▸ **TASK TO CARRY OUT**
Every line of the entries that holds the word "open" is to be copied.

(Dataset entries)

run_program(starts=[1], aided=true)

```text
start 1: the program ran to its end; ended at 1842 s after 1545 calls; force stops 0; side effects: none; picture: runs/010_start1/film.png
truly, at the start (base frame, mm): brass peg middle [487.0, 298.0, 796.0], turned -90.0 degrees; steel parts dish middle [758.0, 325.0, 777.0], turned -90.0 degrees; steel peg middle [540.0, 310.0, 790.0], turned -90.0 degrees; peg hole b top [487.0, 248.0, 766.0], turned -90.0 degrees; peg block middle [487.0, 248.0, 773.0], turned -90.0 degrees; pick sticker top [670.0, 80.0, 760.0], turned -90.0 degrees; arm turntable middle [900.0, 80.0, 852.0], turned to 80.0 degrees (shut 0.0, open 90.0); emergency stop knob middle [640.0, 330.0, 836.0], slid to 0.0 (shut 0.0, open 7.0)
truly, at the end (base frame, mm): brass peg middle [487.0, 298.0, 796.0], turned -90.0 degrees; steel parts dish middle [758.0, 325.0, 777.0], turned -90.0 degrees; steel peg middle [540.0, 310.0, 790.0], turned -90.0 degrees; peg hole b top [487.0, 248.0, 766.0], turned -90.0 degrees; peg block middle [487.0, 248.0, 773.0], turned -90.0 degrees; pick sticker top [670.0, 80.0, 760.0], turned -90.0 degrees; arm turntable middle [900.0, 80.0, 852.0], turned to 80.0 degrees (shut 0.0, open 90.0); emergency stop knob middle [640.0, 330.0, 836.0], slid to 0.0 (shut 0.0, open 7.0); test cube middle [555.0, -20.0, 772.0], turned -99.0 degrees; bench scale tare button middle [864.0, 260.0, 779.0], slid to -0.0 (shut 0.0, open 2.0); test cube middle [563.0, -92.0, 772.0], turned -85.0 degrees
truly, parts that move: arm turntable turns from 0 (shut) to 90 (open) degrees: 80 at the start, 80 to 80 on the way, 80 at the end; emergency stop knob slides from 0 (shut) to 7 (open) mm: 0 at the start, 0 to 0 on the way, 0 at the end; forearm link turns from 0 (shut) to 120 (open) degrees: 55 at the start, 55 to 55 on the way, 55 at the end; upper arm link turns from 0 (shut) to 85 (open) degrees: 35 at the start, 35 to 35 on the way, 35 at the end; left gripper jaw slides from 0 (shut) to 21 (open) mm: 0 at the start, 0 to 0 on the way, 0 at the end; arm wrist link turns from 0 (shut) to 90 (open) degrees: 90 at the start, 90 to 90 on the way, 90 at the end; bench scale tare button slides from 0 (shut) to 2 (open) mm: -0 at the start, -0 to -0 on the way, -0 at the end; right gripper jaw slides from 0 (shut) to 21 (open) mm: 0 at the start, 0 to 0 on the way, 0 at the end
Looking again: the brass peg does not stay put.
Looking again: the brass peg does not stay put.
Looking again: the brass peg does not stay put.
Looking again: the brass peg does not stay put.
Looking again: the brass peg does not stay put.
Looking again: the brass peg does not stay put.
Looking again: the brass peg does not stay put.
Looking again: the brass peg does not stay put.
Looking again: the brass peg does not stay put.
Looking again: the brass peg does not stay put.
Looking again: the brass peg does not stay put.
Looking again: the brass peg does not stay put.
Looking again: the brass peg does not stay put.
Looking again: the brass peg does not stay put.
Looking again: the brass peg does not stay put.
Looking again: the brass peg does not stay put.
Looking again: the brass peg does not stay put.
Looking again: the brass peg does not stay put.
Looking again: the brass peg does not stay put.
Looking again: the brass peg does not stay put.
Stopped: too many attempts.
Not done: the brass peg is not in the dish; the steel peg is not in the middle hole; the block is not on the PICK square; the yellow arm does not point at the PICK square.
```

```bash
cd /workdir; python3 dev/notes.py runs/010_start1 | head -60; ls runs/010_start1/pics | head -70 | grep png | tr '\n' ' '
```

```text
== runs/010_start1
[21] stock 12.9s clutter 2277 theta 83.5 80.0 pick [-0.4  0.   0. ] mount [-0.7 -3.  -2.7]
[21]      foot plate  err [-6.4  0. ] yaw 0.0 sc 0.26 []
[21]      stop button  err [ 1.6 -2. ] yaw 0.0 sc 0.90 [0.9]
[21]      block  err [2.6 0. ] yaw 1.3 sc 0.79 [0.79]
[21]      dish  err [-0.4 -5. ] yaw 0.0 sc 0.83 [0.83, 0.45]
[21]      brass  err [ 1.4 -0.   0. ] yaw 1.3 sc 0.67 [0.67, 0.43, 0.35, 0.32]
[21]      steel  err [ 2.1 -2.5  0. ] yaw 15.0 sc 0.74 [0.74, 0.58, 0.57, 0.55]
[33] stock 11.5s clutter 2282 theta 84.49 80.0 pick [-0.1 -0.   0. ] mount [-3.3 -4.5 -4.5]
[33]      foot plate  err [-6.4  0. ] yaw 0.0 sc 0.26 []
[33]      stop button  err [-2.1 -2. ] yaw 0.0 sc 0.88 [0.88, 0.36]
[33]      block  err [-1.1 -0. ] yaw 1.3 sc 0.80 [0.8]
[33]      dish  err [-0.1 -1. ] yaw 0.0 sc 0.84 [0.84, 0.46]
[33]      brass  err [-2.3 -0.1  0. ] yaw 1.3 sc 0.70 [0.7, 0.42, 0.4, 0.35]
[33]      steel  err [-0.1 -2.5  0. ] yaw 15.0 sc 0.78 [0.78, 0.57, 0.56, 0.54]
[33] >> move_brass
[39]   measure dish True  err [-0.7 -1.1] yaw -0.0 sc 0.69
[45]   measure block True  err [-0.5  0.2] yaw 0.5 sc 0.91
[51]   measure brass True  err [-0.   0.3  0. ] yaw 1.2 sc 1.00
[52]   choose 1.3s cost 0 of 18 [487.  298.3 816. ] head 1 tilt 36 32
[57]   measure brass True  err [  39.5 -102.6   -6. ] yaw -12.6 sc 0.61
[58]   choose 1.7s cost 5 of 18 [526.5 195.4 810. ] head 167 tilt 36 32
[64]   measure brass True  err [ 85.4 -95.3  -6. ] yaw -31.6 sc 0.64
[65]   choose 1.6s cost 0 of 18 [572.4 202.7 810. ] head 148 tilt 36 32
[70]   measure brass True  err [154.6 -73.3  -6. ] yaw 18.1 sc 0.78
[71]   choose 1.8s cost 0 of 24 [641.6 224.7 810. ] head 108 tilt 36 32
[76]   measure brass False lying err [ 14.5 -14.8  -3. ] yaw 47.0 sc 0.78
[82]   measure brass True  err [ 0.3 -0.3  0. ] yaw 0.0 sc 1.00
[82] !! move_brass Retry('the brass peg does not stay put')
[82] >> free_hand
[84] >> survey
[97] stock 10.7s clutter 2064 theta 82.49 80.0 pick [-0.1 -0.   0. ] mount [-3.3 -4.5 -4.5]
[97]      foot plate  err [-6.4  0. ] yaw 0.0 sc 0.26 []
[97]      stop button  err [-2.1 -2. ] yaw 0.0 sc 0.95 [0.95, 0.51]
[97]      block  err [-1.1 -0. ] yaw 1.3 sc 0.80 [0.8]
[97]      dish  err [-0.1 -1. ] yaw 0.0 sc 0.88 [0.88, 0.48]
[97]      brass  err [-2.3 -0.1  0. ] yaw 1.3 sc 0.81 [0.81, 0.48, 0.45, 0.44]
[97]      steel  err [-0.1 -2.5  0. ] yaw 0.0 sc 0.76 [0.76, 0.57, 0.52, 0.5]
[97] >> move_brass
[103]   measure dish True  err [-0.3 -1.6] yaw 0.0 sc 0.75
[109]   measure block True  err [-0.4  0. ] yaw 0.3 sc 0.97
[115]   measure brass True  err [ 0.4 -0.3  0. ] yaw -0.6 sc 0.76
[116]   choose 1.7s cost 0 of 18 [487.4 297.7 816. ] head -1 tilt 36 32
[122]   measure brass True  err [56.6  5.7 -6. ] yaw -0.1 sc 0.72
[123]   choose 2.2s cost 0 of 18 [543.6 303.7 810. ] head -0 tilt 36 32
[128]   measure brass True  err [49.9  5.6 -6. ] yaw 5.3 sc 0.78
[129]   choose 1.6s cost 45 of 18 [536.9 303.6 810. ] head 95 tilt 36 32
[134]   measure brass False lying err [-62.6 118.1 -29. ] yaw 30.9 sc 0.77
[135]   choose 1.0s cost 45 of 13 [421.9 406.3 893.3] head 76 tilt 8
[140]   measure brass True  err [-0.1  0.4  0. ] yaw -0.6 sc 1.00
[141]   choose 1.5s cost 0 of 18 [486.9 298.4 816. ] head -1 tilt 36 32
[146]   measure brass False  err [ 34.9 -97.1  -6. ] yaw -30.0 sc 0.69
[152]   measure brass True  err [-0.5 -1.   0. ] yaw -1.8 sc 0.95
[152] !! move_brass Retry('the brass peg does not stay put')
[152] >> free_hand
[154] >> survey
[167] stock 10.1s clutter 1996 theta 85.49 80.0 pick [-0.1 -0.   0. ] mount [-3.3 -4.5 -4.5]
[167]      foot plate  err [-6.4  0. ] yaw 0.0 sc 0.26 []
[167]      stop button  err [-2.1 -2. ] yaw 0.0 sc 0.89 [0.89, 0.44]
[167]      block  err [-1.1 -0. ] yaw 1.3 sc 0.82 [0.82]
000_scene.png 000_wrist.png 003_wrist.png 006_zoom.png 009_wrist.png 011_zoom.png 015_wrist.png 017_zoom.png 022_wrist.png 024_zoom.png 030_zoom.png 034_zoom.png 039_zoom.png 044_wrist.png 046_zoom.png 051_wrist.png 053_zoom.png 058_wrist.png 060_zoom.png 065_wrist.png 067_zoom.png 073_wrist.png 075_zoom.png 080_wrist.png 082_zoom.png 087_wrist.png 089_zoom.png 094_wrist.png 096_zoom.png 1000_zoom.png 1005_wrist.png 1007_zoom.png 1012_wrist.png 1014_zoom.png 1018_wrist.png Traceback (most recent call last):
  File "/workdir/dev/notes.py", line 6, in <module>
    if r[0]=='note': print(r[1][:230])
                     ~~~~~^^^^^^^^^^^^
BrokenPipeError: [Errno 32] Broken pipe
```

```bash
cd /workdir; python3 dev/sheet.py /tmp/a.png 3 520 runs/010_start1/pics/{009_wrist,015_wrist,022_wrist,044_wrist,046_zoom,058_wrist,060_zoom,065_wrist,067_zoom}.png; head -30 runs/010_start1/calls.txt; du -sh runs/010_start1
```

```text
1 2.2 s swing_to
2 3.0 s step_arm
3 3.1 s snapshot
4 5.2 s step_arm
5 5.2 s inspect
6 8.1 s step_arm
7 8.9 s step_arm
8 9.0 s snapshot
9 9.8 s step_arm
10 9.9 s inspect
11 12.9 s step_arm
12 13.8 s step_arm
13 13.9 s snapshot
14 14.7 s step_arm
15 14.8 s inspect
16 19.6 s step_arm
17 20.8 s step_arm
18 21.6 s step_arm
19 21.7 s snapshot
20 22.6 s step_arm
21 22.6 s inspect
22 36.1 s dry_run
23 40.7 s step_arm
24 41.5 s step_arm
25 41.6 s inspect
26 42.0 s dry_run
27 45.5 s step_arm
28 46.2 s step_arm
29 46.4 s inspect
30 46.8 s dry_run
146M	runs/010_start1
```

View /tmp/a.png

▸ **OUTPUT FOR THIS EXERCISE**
truly, at the start (base frame, mm): brass peg middle [487.0, 298.0, 796.0], turned -90.0 degrees; steel parts dish middle [758.0, 325.0, 777.0], turned -90.0 degrees; steel peg middle [540.0, 310.0, 790.0], turned -90.0 degrees; peg hole b top [487.0, 248.0, 766.0], turned -90.0 degrees; peg block middle [487.0, 248.0, 773.0], turned -90.0 degrees; pick sticker top [670.0, 80.0, 760.0], turned -90.0 degrees; arm turntable middle [900.0, 80.0, 852.0], turned to 80.0 degrees (shut 0.0, open 90.0); emergency stop knob middle [640.0, 330.0, 836.0], slid to 0.0 (shut 0.0, open 7.0)
truly, at the end (base frame, mm): brass peg middle [487.0, 298.0, 796.0], turned -90.0 degrees; steel parts dish middle [758.0, 325.0, 777.0], turned -90.0 degrees; steel peg middle [540.0, 310.0, 790.0], turned -90.0 degrees; peg hole b top [487.0, 248.0, 766.0], turned -90.0 degrees; peg block middle [487.0, 248.0, 773.0], turned -90.0 degrees; pick sticker top [670.0, 80.0, 760.0], turned -90.0 degrees; arm turntable middle [900.0, 80.0, 852.0], turned to 80.0 degrees (shut 0.0, open 90.0); emergency stop knob middle [640.0, 330.0, 836.0], slid to 0.0 (shut 0.0, open 7.0); test cube middle [555.0, -20.0, 772.0], turned -99.0 degrees; bench scale tare button middle [864.0, 260.0, 779.0], slid to -0.0 (shut 0.0, open 2.0); test cube middle [563.0, -92.0, 772.0], turned -85.0 degrees
truly, parts that move: arm turntable turns from 0 (shut) to 90 (open) degrees: 80 at the start, 80 to 80 on the way, 80 at the end; emergency stop knob slides from 0 (shut) to 7 (open) mm: 0 at the start, 0 to 0 on the way, 0 at the end; forearm link turns from 0 (shut) to 120 (open) degrees: 55 at the start, 55 to 55 on the way, 55 at the end; upper arm link turns from 0 (shut) to 85 (open) degrees: 35 at the start, 35 to 35 on the way, 35 at the end; left gripper jaw slides from 0 (shut) to 21 (open) mm: 0 at the start, 0 to 0 on the way, 0 at the end; arm wrist link turns from 0 (shut) to 90 (open) degrees: 90 at the start, 90 to 90 on the way, 90 at the end; bench scale tare button slides from 0 (shut) to 2 (open) mm: -0 at the start, -0 to -0 on the way, -0 at the end; right gripper jaw slides from 0 (shut) to 21 (open) mm: 0 at the start, 0 to 0 on the way, 0 at the end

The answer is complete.